At Nanomation, the startup founded during her PhD studies at Cambridge, Potočnik and colleagues developed an automated software platform enhancing precision in manufacturing nanomaterial-based semiconductor chips, the Munich-based EPO announced.

It explained that improving performance is harder as chips shrink. Nanomaterials like graphene offer potential, but large-scale integration remains difficult.

"New materials, such as graphene, carbon nanotubes, and quantum dots, are very difficult to incorporate into large-scale semiconductor production," Potočnik elaborated in an interview with Forbes Slovenia.

Her LithoTag solution tackles this challenge: "Our solution addresses this problem by embedding unique markers onto semiconductor chips, thereby enabling the efficient integration of new materials," she explained. This automation software combines nanometre positioning and computation, paving the way for faster, more energy-efficient devices, the EPO noted.

The invention aims to bridge the gap between research and industrial application. "Even during my undergraduate studies, I saw a big gap between university research and industrial application...I founded Nanomation to bridge this gap," Potočnik said.

This approach could enable advanced semiconductor technologies for faster, smaller, more energy-efficient products like advanced sensors or quantum devices.

More efficient chip manufacturing solutions like this could cut data centre energy use by around 10%. Citing World Economic Forum data, the EPO notes global data centres consume 460 TWh annually (equal to 153m households).

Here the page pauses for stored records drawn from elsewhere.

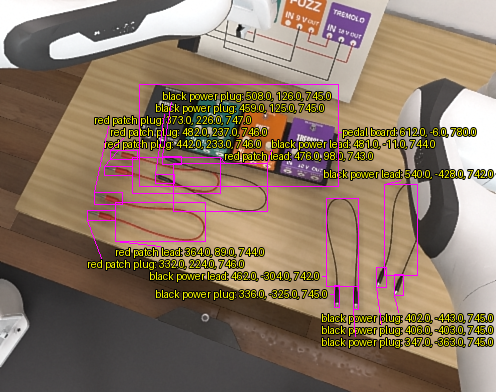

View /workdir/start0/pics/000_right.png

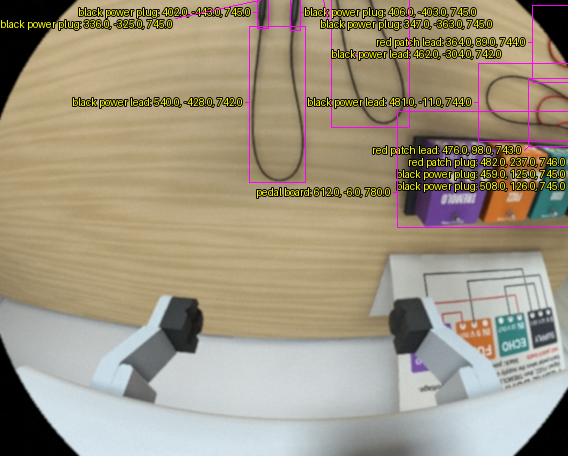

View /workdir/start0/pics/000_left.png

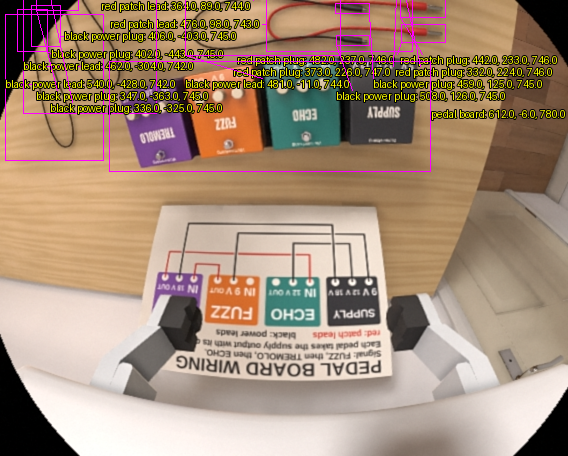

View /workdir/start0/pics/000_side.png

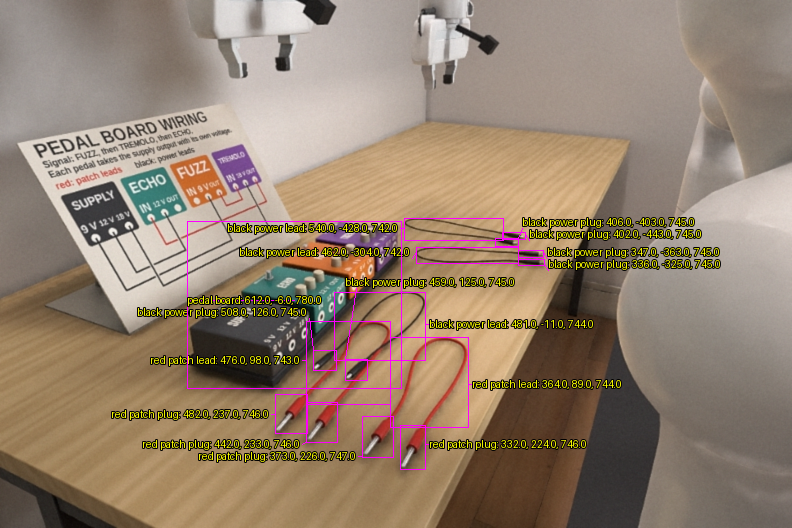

Rising computing demand could push data centre energy use to over 3% of global CO2 emissions this year.

This breakthrough earned Potočnik and her Nanomation colleagues a place among the ten Tomorrow Shapers shortlisted for the Young Inventors Prize.

The Young Inventors Prize honours innovators under 30 tackling global challenges with technology. An independent jury selected the finalists from 450 candidates. Potočnik will receive the award at a ceremony in Iceland in mid-June.

Potočnik studied Materials Science and Engineering at Manchester after attending secondary school in Maribor. Graduating in 2020, she pursued a PhD in Nanofabrication at Cambridge.

Supported by Cambridge Enterprise, Potočnik's team filed a patent and secured funding to scale the solution. Nanomation is now actively seeking partnerships with semiconductor manufacturers.

"Reliability, repeatability, and manufacturing integration are crucial in industry," Potočnik stated, quoted by the EPO. "Even great technology has less value if it can't be scaled. We focus equally on performance, reliability, and manufacturability."